Мы уставились на свои винтовки, стараясь запомнить номер, затем перекинули их через плечо, вскочили на велосипеды, вернулись на план и начали упражнения: "На плечо!", "К ноге!", и первый раз упражнения доставляли нам удовольствие. Фельдмейстер даже похвалил нас и сказал, что хорошим исполнением ружейных приемов мы загладили утреннюю расхлябанность. Мы поехали в тир и стреляли боевыми патронами по мишеням, и я два раза попал в семерку и один раз в девятку, выполнил норму и был счастлив. День пролетел, как одна минута, мы упаковали ранцы, лишние вещи отослали домой, до блеска начистили велосипеды, смазали винтовки, потом опять поехали в тир и стреляли по мишени, изображавшей человека: грудь, голова, стальная каска, мы попадали и в грудь, и в голову, и в каску.
Вечером, когда мы, устав до смерти и сидя на своих упакованных ранцах, спорили, пойдем ли мы в Персию или в Индию, раздался пронзительный звук ударов в железный рельс, и наш старший закричал:
"Газы!" Мы натянули противогазы и выскочили наружу. Химическая тревога бывала уже много раз, с тех пор как мы стояли здесь, на холме над болотами. Это была излюбленнейшая и самая жестокая форма муштры. По сигналу химической тревоги нас заставляли натягивать противогазы с привинченными фильтрами, бегать, петь и ползать на четвереньках. Но сегодня это не было издевательством. Фельдмейстер сделал нам знак собраться вокруг не: о полукругом и приглушенным голосом сказал, чтобы каждый проверил, не пропускает ли его маска воздух, потому что это больше не шуточки, а вопрос жизни и смерти - русские на все способны, и на газовую атаку тоже. Мне показалось, что я плохо его понял.
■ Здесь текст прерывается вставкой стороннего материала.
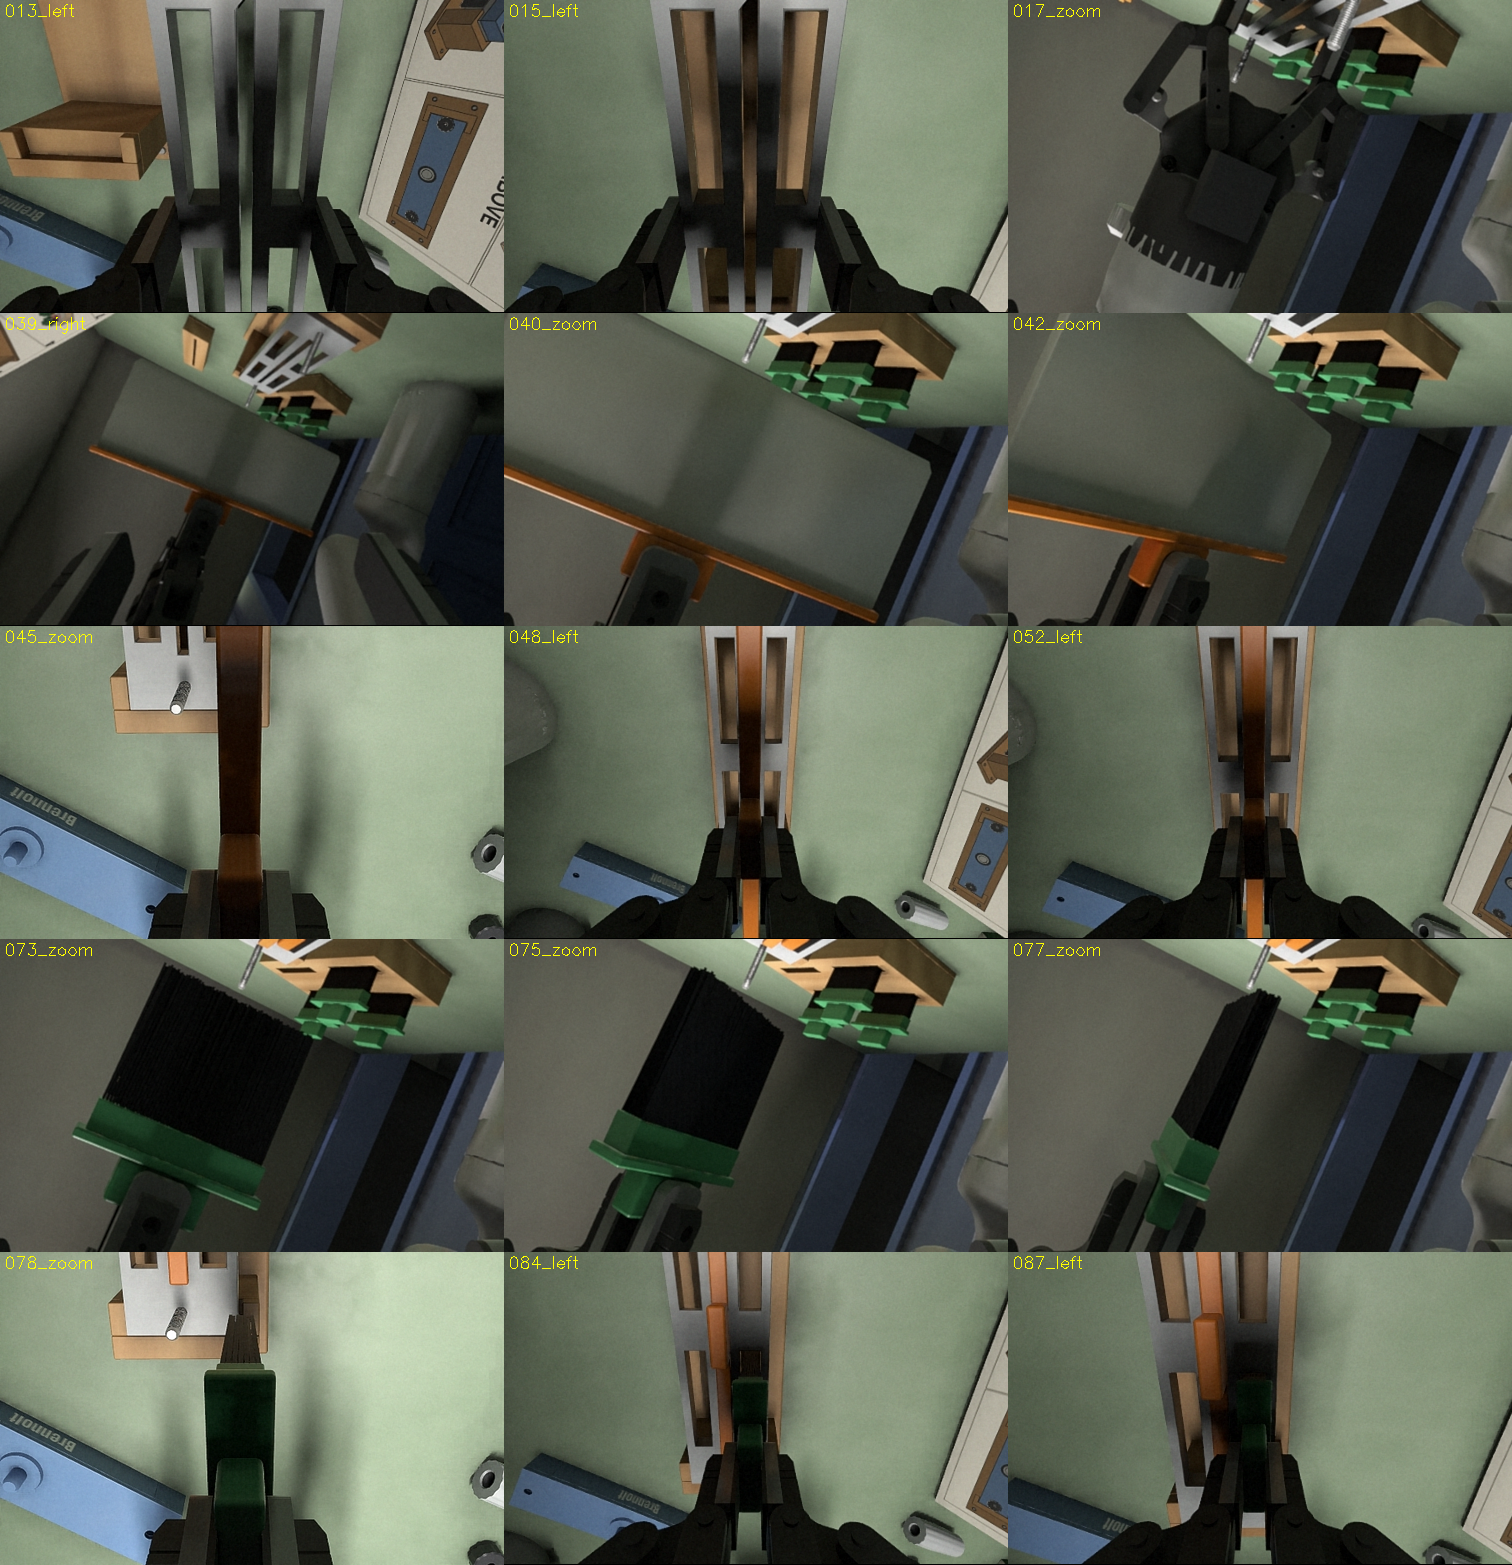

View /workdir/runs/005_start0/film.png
Мы глазели друг на друга сквозь круглые окошечки противогазов. Русские! Значит, русские! Уже стемнело, внизу, у края болота, какой-то офицер сжигал документы, я видел потрескивающие красные языки пламени, и их свет играл на черной воде среди травы, и запах обуглившейся бумаги доносил до нас слабый западный ветерок, по мы не чувствовали его, мы были в противогазах, и резина плотно прилегала ко лбу и подбородку. Русские, значит, все-таки русские! Трещал огонь, на болоте лопались пузыри.
Мы стояли молча. Вдруг я вспомнил, что сегодня Иванова ночь, летний солнцеворот, самая короткая ночь в году после самого длинного дня. Огонь брызгал искрами. В трех километрах, в четырех тысячах шагов лежала граница. Значит, русские, все-таки русские! Мое дыхание клубилось внизу под раструбом маски. Мы выступали против России. Вдруг мне все стало ясно: мы могли выступить только против России!
Я хорошо помню, что при заключении германскосоветского пакта о ненападении я впервые усомнился в правильности политики фюрера. Ведь его послало само небо для того, чтобы с корнем вырвать и истребить большевизм, а он вдруг заключает пакт с родиной большевизма, с Советским Союзом, с этим государством сатаны, да как это может быть? Я не понимал этого, и отец не мог мне ничего объяснить.